07 Temmuz 2014 00:15

Öz savunma dediğin...

Öz savunma dediğin...

Fotoğraf: Envato

Paylaş

Velev ki her gün 5 kadın değil de, ayda 1 kadın olsun canice öldürülen... Ölüme varan ya da varmayan boyutlarda maruz kalınan şiddetin rakamlarla ölçülür bir tarafı yok. Her bir hikaye, bu dünya üzerinde kadınlığı ceza diye yaşatmaya meyyal erkek egemen zihniyetin göstereni olarak infial yaratmalı. Çünkü şiddeti yaşayanlar kadar, geride kalan kadınların olağanlaşmış bir şiddet içinde yaşamak zorunda bırakılıyor olması nedeniyle de “dur bakalım” denmeli her bir olaya…
Yani mesela Gönül’ün hikayesi tek başına yetmeli isyana.
Tüm bir hayatını amca oğlu olan kocasının işkenceleriyle yaşayan, boşanma kararı almak için bile her şeyi karşısına almak zorunda kalan, sokak ortasında planlı programlı bir “yakarak öldürme”nin kurbanı olmaktan son anda kurtulan, ancak sonrasında yanıklar ve acılar içinde, üstelik hiçbir sosyal güvencesi olmadan, ailenin inayetine mahkûm yaşamak zorunda bırakılan bir kadının hikayesi tek başına çatlatmalı aslında değil mi sabır taşını?
Var mı bunun oluru? Misal, Esenyalı gibi göçle oluşmuş, yoksulluğun, işsizliğin, eşitsizliğin, erken yaşta evliliğin, eğitim olanaklarının kısıtlılığın, fıtratın ve kaderin sorgulanamazlığının her vesileyle dayatılmasının olağandan olduğu bir memleketim mahallesinde… Nasıl olur da bir kadının başına gelen isyan ettirir tüm bir mahalleyi?
Söyleyelim nedir bunun oluru: Örgütlü olmak.
Gönül’ün adalet mücadelesine dair gazetemizdeki haberde de anlatıyor Esenyalı Kadın Dayanışma Derneği Başkanı Adile Doğan; “olayı duyar duymaz toplandık, ne yapalım diye tartıştık, hemen yürüyüş yaptık, Gönül’e yalnız olmadığını hissettirdik” diye.
Bu yürüyüşün hemen ertesi hafta Esenyalı’daydım, dernekte kadınlarla buluşmuştuk.
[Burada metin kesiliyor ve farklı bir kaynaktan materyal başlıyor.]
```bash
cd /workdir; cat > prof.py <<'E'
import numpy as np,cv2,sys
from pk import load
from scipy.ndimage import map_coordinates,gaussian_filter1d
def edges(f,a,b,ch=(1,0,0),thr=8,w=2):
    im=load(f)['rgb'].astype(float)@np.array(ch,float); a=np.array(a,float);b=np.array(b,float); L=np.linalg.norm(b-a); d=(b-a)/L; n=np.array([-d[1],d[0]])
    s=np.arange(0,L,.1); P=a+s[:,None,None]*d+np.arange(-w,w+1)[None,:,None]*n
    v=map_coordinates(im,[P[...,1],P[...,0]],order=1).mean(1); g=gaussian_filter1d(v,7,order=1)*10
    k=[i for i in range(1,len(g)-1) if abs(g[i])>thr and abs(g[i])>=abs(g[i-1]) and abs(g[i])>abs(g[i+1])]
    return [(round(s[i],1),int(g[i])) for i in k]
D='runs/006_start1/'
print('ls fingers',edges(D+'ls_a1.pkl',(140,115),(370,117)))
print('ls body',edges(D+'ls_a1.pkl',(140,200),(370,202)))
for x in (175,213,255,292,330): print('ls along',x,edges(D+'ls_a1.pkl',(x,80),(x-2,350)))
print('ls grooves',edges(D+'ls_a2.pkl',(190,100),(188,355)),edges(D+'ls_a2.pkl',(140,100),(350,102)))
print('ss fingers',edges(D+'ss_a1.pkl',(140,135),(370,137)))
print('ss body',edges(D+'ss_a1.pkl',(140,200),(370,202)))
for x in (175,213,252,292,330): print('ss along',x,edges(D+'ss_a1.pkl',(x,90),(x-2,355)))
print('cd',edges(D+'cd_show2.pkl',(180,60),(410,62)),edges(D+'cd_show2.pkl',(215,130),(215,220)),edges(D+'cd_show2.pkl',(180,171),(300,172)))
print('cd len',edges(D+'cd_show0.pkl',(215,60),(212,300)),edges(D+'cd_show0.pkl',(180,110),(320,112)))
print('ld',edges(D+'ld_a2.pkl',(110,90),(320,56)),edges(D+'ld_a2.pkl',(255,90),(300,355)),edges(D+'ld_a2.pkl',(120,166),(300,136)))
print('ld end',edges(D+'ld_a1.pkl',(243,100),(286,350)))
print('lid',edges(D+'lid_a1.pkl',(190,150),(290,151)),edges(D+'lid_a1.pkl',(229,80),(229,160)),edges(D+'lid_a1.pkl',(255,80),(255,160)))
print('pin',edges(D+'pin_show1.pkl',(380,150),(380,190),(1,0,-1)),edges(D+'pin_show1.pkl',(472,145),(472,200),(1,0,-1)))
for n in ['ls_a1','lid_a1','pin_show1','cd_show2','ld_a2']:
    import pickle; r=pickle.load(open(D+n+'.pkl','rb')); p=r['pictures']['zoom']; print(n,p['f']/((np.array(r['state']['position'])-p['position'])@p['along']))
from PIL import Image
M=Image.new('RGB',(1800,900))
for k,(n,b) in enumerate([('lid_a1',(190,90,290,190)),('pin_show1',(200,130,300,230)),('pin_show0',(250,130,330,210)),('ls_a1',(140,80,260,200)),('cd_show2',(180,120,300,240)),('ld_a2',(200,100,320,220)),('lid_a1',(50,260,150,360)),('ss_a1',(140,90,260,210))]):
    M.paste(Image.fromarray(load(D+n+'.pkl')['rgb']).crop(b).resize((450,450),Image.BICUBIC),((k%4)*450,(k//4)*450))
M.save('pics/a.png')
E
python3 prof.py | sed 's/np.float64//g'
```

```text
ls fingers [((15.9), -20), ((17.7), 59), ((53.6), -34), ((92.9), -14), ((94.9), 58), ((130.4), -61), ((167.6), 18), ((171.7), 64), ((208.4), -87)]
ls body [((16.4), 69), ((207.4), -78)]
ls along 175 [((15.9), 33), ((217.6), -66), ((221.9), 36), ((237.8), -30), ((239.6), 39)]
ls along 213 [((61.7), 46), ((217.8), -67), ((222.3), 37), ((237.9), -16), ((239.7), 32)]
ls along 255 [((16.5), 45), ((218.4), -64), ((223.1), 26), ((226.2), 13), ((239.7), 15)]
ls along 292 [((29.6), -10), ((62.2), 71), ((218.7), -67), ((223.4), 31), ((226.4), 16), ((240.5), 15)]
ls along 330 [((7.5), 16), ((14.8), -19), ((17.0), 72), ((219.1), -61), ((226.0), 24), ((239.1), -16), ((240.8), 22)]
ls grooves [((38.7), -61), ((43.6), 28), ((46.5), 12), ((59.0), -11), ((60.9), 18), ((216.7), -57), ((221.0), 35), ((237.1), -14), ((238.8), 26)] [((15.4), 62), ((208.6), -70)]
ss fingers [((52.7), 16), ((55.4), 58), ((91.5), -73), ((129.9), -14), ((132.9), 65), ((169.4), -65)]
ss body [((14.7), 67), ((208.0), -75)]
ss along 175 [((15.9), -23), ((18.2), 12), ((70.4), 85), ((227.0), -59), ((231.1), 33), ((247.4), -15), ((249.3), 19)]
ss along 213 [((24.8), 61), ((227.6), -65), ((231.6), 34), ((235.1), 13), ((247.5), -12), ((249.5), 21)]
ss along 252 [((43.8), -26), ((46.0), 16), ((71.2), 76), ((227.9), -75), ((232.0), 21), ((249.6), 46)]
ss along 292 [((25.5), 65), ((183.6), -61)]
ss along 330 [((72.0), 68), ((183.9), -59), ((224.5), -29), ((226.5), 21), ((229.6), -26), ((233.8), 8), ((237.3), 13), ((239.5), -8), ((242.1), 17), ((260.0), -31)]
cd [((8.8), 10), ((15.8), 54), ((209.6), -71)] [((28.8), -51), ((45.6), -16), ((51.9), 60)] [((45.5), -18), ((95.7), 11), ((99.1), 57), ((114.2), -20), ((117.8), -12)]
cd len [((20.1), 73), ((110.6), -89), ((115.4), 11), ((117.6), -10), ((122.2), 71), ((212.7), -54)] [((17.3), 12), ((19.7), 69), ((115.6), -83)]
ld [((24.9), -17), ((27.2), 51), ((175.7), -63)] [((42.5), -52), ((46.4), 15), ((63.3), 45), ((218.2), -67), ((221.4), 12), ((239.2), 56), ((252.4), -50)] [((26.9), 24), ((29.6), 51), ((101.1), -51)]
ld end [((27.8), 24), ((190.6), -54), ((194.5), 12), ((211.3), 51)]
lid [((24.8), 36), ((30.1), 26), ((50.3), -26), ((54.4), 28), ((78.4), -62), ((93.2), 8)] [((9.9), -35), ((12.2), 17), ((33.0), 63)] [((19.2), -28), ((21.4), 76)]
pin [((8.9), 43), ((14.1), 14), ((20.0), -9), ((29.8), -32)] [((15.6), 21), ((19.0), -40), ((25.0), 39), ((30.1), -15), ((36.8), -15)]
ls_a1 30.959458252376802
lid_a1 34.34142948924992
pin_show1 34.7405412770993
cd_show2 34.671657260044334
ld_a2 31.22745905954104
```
Yürüyüşün yankısının heyecanı hala üstlerindeydi. “Attık kendimizi sokağa, bağıra çağıra yürüdük, erkekler de yürüdü arkamızdan. Hani neredeyse yürüyüşe destek vermeyen ayıplanacaktı. Pencerelerden tencere tavalarla destek verdi kadınlar. Perde arkasından izleyenler de vardı. Sonra dernek çalışmaları için dolaştığımız evlerde kendileri de şiddet gören kadınların kocalarına ‘illa kadınları mı toplayayım başına, bana bir daha dokunursan seni kadın derneğine şikayet ederim’ diye kafa tuttuklarını öğrendik. Bu mahallede, artık bir tek kadın bile şiddet görmeyecek diye çıktık yola. İlk attığımız adımda yıllarca şiddetin ortasında eli kolu bağlı olduğunu düşünen kadınların derneğimizi şiddete karşı bir kalkan gibi anlatması bile çok umut verici” dediler.
Tam da devletlilerin yerine getirmediği sorumluluklar dolayısıyla kadınlar patır patır katledilirken, adalet dediğini yerde gökte bulamazken “yahu bu şiddete karşı kendi savunma gücümüzü mü kursak, şöyle tim mim mi oluştursak, cezalarını biz mi kessek” tartışmalarının yapıldığı dönemde bunları duymak...
Esenyalılı kadınların Gönül’ü ve adı gazetelerde geçmeyen daha onlarca kadını ve çocuğu nasıl adım adım güçlendirdiğini, kadınların dayanışma gücünün şanının mahallenin her bir sokağına nasıl yayıldığını, mahallenin kadınlarının eskiden susmak zorunda hissettikleri şeyler karşısında “sen beni sahipsiz mi sandın haaa” diye derneğe sırtlarını yasladıklarını görünce anladım: Özsavunma demek örgütlülük demek. En küçük yerelde, işte bu mahallede örgütlü olmak, kimi zaman adına dernek, kimi zaman bilmem ne mahallesi kadın inisiyatifi demek, ama o yerdeki herkesin kadına karşı işlenecek herhangi bir suçta karşılarında birilerini bulacağını bilmeleri demek özsavunma. Bakkalı, manavı, muhtarı, azası bilecek eşine, kızına, sokakta yürüyen kadına herhangi bir yanlış bütün mahalleyi ayağa kaldıran bir “infiale” dönüşür. O kadınlar yürür de, boykot da eder, deşifre de eder, o bakkal ekmek satamaz, manav domates veremez. O dava açılır, o muhtar kadınlara mahkemeye topluca gitmek için araç da ayarlamak zorunda kalır, o kadının tedavisi de yapılır, psikoloğu da ayarlanır, o şehrin kadın örgütleri de çıkar gelir dayanışmaya.
Artık herkes görür, özsavunma demek örgütlülüktür.
Ve örgütlü değilsek, daha çok kadın ölür.

YAZARIN DİĞER YAZILARI
Sefer Selvi Karikatürleri
Evrensel Gazetesi Birinci Sayfa
Evrensel Ege Sayfaları
EVRENSEL EGE

Ege'den daha fazla haber, röportaj, mektup, analiz ve köşe yazısı...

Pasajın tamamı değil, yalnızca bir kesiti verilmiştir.